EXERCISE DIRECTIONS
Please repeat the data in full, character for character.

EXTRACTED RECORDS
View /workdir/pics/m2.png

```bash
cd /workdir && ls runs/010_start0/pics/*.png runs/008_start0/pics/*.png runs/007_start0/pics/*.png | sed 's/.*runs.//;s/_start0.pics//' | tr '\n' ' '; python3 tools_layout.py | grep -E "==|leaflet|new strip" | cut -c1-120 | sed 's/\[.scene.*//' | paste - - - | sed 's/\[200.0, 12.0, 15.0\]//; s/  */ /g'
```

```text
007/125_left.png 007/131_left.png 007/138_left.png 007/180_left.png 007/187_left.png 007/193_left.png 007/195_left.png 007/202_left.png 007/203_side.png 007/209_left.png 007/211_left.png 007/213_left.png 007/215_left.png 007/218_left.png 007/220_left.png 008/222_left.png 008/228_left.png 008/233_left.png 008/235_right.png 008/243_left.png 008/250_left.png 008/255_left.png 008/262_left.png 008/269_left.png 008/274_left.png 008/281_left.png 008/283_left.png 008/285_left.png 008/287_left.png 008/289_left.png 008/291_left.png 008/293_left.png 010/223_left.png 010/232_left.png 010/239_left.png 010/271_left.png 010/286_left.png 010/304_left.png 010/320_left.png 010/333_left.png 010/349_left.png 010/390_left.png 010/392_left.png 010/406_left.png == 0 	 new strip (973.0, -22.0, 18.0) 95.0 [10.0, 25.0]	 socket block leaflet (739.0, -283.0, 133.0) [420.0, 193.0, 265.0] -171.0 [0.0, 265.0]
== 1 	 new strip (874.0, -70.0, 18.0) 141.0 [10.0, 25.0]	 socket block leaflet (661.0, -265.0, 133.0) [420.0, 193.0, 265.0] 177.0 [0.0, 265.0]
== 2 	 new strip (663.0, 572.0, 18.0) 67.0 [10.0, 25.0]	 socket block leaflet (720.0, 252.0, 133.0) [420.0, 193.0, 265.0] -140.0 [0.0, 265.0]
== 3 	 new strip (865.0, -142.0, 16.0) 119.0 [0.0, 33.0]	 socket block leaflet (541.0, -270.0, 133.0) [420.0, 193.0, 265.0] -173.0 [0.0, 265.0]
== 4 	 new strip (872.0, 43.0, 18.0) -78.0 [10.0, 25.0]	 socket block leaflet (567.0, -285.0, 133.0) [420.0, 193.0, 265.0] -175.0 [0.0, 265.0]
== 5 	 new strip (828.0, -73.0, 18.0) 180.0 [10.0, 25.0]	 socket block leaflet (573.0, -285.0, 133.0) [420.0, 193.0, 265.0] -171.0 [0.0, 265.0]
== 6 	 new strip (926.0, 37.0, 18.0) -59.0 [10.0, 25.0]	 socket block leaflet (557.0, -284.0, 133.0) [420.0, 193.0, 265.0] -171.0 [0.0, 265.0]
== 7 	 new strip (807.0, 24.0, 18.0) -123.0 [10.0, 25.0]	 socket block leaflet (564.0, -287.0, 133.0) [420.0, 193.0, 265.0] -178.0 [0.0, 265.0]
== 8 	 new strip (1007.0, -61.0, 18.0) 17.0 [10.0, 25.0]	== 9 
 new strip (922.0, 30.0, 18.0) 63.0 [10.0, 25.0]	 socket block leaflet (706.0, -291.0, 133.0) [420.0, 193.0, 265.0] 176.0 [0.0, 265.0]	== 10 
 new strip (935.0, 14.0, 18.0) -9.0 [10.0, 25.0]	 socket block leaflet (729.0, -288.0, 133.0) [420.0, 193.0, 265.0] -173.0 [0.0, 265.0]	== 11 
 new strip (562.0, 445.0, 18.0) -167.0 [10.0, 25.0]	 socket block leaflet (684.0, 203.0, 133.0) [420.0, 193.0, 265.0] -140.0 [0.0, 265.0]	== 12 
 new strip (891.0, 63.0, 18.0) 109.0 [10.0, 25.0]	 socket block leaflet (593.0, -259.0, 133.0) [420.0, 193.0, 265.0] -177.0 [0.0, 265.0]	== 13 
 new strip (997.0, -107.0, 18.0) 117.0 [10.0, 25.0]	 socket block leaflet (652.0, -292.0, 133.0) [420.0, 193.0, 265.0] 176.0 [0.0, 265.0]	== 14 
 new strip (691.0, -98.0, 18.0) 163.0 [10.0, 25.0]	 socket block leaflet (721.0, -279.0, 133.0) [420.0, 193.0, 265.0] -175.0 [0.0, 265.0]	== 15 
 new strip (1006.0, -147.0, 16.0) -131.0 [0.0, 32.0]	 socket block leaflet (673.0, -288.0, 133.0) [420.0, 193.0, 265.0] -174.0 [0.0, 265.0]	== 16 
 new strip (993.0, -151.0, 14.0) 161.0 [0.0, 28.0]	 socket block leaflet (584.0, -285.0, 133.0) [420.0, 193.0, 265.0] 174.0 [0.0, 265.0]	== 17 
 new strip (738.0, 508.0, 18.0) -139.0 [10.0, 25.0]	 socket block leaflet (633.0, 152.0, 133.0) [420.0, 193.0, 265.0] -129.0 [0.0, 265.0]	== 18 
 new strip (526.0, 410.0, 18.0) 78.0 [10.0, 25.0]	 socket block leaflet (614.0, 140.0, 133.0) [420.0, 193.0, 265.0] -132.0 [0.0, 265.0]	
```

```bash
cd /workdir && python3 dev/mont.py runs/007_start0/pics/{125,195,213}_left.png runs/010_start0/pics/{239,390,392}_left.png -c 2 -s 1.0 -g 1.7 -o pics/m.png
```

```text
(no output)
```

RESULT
View /workdir/pics/m2.png

```bash
cd /workdir && ls runs/010_start0/pics/*.png runs/008_start0/pics/*.png runs/007_start0/pics/*.png | sed 's/.*runs.//;s/_start0.pics//' | tr '\n' ' '; python3 tools_layout.py | grep -E "==|leaflet|new strip" | cut -c1-120 | sed 's/\[.scene.*//' | paste - - - | sed 's/\[200.0, 12.0, 15.0\]//; s/  */ /g'
```

```text
007/125_left.png 007/131_left.png 007/138_left.png 007/180_left.png 007/187_left.png 007/193_left.png 007/195_left.png 007/202_left.png 007/203_side.png 007/209_left.png 007/211_left.png 007/213_left.png 007/215_left.png 007/218_left.png 007/220_left.png 008/222_left.png 008/228_left.png 008/233_left.png 008/235_right.png 008/243_left.png 008/250_left.png 008/255_left.png 008/262_left.png 008/269_left.png 008/274_left.png 008/281_left.png 008/283_left.png 008/285_left.png 008/287_left.png 008/289_left.png 008/291_left.png 008/293_left.png 010/223_left.png 010/232_left.png 010/239_left.png 010/271_left.png 010/286_left.png 010/304_left.png 010/320_left.png 010/333_left.png 010/349_left.png 010/390_left.png 010/392_left.png 010/406_left.png == 0 	 new strip (973.0, -22.0, 18.0) 95.0 [10.0, 25.0]	 socket block leaflet (739.0, -283.0, 133.0) [420.0, 193.0, 265.0] -171.0 [0.0, 265.0]
== 1 	 new strip (874.0, -70.0, 18.0) 141.0 [10.0, 25.0]	 socket block leaflet (661.0, -265.0, 133.0) [420.0, 193.0, 265.0] 177.0 [0.0, 265.0]
== 2 	 new strip (663.0, 572.0, 18.0) 67.0 [10.0, 25.0]	 socket block leaflet (720.0, 252.0, 133.0) [420.0, 193.0, 265.0] -140.0 [0.0, 265.0]
== 3 	 new strip (865.0, -142.0, 16.0) 119.0 [0.0, 33.0]	 socket block leaflet (541.0, -270.0, 133.0) [420.0, 193.0, 265.0] -173.0 [0.0, 265.0]
== 4 	 new strip (872.0, 43.0, 18.0) -78.0 [10.0, 25.0]	 socket block leaflet (567.0, -285.0, 133.0) [420.0, 193.0, 265.0] -175.0 [0.0, 265.0]
== 5 	 new strip (828.0, -73.0, 18.0) 180.0 [10.0, 25.0]	 socket block leaflet (573.0, -285.0, 133.0) [420.0, 193.0, 265.0] -171.0 [0.0, 265.0]
== 6 	 new strip (926.0, 37.0, 18.0) -59.0 [10.0, 25.0]	 socket block leaflet (557.0, -284.0, 133.0) [420.0, 193.0, 265.0] -171.0 [0.0, 265.0]
== 7 	 new strip (807.0, 24.0, 18.0) -123.0 [10.0, 25.0]	 socket block leaflet (564.0, -287.0, 133.0) [420.0, 193.0, 265.0] -178.0 [0.0, 265.0]
== 8 	 new strip (1007.0, -61.0, 18.0) 17.0 [10.0, 25.0]	== 9 
 new strip (922.0, 30.0, 18.0) 63.0 [10.0, 25.0]	 socket block leaflet (706.0, -291.0, 133.0) [420.0, 193.0, 265.0] 176.0 [0.0, 265.0]	== 10 
 new strip (935.0, 14.0, 18.0) -9.0 [10.0, 25.0]	 socket block leaflet (729.0, -288.0, 133.0) [420.0, 193.0, 265.0] -173.0 [0.0, 265.0]	== 11 
 new strip (562.0, 445.0, 18.0) -167.0 [10.0, 25.0]	 socket block leaflet (684.0, 203.0, 133.0) [420.0, 193.0, 265.0] -140.0 [0.0, 265.0]	== 12 
 new strip (891.0, 63.0, 18.0) 109.0 [10.0, 25.0]	 socket block leaflet (593.0, -259.0, 133.0) [420.0, 193.0, 265.0] -177.0 [0.0, 265.0]	== 13 
 new strip (997.0, -107.0, 18.0) 117.0 [10.0, 25.0]	 socket block leaflet (652.0, -292.0, 133.0) [420.0, 193.0, 265.0] 176.0 [0.0, 265.0]	== 14 
 new strip (691.0, -98.0, 18.0) 163.0 [10.0, 25.0]	 socket block leaflet (721.0, -279.0, 133.0) [420.0, 193.0, 265.0] -175.0 [0.0, 265.0]	== 15 
 new strip (1006.0, -147.0, 16.0) -131.0 [0.0, 32.0]	 socket block leaflet (673.0, -288.0, 133.0) [420.0, 193.0, 265.0] -174.0 [0.0, 265.0]	== 16 
 new strip (993.0, -151.0, 14.0) 161.0 [0.0, 28.0]	 socket block leaflet (584.0, -285.0, 133.0) [420.0, 193.0, 265.0] 174.0 [0.0, 265.0]	== 17 
 new strip (738.0, 508.0, 18.0) -139.0 [10.0, 25.0]	 socket block leaflet (633.0, 152.0, 133.0) [420.0, 193.0, 265.0] -129.0 [0.0, 265.0]	== 18 
 new strip (526.0, 410.0, 18.0) 78.0 [10.0, 25.0]	 socket block leaflet (614.0, 140.0, 133.0) [420.0, 193.0, 265.0] -132.0 [0.0, 265.0]	
```

```bash
cd /workdir && python3 dev/mont.py runs/007_start0/pics/{125,195,213}_left.png runs/010_start0/pics/{239,390,392}_left.png -c 2 -s 1.0 -g 1.7 -o pics/m.png
```

```text
(no output)
```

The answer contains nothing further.